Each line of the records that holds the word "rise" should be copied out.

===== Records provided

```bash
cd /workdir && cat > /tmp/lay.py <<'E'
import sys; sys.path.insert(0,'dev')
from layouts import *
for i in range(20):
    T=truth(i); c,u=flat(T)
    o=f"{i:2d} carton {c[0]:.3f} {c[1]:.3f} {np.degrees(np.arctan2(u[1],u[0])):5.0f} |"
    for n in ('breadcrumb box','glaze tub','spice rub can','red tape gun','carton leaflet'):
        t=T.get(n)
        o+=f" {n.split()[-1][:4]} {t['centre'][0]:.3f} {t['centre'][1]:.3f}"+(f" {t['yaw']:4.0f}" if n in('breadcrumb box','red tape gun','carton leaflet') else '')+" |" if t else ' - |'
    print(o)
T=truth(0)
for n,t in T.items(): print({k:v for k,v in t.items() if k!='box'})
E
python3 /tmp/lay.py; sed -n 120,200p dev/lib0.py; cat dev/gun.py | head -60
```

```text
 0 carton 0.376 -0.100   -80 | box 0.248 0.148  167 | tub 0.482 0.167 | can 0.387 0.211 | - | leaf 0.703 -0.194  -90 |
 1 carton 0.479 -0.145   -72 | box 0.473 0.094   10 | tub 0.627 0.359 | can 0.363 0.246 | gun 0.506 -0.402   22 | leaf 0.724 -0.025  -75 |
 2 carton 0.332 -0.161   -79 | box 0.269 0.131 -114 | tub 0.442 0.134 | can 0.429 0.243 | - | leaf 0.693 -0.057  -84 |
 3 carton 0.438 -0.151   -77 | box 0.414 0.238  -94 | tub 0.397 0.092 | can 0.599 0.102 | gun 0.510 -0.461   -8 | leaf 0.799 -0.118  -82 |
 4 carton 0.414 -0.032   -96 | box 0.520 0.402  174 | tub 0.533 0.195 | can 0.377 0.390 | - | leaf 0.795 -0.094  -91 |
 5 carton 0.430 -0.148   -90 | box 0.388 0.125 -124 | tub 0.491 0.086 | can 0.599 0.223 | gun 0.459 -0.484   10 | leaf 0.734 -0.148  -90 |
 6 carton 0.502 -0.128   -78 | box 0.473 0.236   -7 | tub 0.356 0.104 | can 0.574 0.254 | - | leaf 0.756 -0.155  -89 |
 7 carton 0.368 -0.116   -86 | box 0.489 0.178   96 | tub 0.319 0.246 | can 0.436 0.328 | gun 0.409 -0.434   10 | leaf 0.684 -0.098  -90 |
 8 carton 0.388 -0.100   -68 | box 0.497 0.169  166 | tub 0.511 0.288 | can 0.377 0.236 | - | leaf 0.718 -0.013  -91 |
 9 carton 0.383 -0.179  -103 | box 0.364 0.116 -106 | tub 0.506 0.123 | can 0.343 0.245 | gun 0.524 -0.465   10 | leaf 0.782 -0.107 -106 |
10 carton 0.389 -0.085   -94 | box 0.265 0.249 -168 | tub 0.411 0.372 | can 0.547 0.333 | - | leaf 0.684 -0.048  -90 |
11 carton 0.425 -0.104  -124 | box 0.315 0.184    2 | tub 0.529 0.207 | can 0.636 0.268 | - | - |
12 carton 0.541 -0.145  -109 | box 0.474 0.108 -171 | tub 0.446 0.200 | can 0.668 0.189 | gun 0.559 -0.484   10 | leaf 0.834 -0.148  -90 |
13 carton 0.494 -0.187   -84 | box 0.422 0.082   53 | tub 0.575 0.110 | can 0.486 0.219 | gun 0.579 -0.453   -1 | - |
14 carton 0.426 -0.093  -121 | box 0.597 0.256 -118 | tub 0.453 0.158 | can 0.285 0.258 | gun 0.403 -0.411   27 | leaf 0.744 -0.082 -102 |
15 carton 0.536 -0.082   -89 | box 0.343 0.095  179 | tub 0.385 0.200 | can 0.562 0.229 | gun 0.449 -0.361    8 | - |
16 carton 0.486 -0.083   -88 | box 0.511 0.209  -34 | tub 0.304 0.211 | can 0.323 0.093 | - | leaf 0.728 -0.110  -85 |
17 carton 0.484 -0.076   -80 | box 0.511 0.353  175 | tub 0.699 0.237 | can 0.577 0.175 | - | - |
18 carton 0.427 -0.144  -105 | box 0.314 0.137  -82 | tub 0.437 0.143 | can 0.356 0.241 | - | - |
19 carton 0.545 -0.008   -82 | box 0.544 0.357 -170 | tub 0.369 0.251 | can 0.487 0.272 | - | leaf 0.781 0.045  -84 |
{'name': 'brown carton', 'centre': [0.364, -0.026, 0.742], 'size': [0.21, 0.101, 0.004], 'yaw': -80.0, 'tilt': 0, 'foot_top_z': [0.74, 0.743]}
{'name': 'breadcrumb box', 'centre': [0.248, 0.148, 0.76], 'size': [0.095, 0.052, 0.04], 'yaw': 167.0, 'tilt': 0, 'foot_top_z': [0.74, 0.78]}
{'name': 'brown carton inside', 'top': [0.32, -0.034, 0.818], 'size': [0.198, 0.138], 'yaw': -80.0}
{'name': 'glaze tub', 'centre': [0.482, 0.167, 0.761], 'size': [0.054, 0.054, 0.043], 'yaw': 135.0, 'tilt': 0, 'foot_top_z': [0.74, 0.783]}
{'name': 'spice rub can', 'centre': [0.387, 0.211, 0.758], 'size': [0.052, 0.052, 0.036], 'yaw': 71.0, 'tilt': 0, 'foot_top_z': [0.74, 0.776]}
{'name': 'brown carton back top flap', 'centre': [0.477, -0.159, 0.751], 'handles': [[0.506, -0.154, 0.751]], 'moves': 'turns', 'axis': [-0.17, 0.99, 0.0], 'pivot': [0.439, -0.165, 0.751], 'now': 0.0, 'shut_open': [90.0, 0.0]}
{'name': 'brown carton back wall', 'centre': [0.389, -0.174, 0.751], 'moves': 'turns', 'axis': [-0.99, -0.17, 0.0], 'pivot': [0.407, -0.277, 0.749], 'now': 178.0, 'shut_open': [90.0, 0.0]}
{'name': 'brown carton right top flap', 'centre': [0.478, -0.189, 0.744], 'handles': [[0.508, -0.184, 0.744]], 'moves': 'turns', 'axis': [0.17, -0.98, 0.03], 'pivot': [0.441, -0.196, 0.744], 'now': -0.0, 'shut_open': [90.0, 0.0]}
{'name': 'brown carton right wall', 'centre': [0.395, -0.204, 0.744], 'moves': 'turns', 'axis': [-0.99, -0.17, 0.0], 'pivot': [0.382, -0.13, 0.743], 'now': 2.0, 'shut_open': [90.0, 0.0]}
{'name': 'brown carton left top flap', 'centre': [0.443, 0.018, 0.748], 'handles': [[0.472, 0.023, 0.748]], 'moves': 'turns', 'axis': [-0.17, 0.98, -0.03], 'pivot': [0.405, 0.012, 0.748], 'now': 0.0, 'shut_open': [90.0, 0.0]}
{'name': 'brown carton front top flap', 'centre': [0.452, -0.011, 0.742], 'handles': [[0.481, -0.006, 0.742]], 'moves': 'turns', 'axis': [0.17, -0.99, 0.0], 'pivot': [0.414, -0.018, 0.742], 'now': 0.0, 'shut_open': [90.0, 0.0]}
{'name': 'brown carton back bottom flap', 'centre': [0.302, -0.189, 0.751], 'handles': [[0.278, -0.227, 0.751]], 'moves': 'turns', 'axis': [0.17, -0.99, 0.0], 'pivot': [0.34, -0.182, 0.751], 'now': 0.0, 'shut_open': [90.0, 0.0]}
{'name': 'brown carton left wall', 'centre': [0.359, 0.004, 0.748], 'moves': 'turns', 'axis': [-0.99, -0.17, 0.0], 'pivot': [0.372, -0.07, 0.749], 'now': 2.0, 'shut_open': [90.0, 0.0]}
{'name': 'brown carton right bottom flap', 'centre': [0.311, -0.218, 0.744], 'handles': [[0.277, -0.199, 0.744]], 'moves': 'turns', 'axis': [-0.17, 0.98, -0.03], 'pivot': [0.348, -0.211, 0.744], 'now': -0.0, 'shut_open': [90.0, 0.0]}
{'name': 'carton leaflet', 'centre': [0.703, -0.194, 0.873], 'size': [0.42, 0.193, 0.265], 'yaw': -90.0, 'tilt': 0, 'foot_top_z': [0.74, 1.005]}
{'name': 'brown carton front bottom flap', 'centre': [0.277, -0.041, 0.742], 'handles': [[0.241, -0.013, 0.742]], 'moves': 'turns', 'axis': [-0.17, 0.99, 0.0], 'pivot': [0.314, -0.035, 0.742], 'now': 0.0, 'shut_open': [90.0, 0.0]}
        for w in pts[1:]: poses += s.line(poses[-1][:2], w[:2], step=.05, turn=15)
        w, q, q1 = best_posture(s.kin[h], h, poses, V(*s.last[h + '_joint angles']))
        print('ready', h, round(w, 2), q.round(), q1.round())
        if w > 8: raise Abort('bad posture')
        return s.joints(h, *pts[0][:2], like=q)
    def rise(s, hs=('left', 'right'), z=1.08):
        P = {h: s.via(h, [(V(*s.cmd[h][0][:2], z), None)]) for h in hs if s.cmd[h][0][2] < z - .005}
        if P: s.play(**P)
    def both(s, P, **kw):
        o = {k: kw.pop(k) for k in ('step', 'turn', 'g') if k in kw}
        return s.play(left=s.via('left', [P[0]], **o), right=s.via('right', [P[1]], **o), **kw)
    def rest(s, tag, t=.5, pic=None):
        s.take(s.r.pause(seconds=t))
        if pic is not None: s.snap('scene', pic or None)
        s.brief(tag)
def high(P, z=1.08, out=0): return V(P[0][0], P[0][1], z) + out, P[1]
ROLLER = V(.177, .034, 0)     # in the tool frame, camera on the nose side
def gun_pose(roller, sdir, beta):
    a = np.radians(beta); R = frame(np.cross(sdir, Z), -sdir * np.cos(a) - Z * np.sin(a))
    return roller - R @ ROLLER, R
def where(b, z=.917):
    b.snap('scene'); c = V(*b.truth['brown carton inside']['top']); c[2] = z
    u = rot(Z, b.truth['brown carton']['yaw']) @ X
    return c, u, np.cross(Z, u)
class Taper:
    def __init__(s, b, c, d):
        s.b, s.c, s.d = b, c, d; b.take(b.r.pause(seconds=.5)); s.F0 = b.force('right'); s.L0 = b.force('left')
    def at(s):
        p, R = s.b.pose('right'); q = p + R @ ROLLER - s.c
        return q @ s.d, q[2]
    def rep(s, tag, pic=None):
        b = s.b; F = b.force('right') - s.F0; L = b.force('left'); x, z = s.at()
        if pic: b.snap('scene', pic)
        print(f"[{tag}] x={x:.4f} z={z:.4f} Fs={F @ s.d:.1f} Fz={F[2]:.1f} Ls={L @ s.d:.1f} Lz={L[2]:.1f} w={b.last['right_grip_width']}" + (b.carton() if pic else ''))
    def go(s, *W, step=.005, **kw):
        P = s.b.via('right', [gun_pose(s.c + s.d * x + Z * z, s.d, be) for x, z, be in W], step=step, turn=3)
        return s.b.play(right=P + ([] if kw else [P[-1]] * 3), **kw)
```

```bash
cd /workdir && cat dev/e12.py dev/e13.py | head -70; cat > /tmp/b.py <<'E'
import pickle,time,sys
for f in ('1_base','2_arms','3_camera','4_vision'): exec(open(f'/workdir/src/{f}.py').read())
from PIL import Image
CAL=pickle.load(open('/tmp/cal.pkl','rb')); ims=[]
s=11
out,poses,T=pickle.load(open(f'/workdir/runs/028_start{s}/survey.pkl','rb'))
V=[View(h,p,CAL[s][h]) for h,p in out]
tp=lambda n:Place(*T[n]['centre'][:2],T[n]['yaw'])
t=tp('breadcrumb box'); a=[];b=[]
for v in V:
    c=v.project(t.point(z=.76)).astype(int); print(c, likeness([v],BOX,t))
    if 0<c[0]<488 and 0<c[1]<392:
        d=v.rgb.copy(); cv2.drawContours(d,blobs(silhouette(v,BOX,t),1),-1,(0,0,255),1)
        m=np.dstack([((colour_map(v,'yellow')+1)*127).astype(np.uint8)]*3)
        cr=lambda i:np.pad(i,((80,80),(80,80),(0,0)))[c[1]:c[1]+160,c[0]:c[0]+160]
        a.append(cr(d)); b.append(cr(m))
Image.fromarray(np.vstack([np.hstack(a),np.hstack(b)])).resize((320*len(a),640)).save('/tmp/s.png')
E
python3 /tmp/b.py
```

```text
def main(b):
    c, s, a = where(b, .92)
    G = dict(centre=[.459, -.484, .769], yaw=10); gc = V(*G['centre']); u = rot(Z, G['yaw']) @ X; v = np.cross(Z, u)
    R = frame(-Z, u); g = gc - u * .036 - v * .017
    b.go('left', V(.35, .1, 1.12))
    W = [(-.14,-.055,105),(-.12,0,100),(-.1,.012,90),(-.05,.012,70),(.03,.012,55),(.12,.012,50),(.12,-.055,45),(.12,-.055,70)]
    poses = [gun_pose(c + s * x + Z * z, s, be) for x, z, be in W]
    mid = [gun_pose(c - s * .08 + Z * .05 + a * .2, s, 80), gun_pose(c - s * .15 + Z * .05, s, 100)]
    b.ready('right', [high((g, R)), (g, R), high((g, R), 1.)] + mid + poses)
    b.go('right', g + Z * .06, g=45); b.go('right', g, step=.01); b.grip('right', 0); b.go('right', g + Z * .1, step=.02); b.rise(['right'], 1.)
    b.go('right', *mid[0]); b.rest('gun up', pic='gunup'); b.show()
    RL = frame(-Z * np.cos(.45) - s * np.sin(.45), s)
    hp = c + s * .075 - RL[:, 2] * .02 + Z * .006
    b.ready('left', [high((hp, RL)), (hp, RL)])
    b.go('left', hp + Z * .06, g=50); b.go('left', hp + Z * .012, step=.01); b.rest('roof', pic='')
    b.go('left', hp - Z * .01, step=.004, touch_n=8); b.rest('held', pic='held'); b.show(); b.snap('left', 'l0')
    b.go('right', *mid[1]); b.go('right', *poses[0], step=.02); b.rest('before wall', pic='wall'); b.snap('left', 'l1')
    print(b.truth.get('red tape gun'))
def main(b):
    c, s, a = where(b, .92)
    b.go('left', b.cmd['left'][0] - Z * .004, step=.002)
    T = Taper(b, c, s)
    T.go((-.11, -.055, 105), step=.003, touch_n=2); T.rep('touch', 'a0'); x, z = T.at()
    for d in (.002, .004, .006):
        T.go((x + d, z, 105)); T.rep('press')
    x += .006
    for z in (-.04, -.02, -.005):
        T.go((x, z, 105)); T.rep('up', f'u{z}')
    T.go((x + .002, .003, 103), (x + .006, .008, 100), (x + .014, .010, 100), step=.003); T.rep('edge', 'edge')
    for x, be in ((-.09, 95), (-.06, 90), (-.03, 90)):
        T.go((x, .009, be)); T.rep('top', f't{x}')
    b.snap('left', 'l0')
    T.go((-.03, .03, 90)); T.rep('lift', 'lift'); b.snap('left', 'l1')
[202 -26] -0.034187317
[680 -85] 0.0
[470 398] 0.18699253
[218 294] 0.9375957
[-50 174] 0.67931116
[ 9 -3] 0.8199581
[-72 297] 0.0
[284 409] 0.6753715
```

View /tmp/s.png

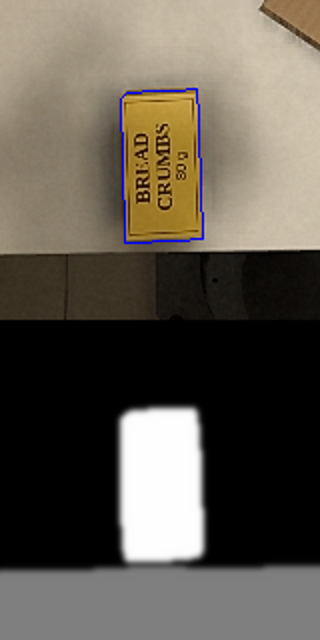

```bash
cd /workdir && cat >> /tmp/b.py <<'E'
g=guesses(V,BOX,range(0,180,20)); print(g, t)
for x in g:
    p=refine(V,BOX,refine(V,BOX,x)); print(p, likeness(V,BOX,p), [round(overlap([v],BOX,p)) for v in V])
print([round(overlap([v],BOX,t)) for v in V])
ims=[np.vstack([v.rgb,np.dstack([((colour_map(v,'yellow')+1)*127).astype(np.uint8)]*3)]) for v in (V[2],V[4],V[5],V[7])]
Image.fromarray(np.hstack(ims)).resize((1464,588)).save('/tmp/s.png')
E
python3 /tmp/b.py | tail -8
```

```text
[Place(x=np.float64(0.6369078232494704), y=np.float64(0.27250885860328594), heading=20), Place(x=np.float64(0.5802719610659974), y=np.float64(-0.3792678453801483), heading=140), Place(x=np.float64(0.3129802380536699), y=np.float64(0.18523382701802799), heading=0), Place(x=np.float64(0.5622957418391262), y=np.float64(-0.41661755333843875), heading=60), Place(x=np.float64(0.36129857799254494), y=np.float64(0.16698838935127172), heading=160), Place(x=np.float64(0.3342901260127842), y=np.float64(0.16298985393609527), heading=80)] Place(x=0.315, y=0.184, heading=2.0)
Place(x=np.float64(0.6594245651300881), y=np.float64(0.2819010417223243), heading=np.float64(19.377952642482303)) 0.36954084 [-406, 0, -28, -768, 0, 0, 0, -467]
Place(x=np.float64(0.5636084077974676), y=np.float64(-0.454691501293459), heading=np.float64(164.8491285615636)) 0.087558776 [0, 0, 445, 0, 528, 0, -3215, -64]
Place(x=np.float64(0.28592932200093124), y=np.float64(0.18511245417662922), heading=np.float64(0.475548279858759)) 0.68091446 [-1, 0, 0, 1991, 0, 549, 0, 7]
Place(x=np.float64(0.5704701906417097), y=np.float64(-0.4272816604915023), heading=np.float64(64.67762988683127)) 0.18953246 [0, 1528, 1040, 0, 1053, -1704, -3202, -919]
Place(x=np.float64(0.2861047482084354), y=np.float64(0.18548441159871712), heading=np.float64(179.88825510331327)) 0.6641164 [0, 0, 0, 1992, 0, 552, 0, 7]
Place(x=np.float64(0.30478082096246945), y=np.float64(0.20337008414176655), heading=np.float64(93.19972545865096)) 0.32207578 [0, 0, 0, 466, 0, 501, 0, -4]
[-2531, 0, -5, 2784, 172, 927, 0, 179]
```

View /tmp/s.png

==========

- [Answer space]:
    def rise(s, hs=('left', 'right'), z=1.08):
    b.go('right', g + Z * .06, g=45); b.go('right', g, step=.01); b.grip('right', 0); b.go('right', g + Z * .1, step=.02); b.rise(['right'], 1.)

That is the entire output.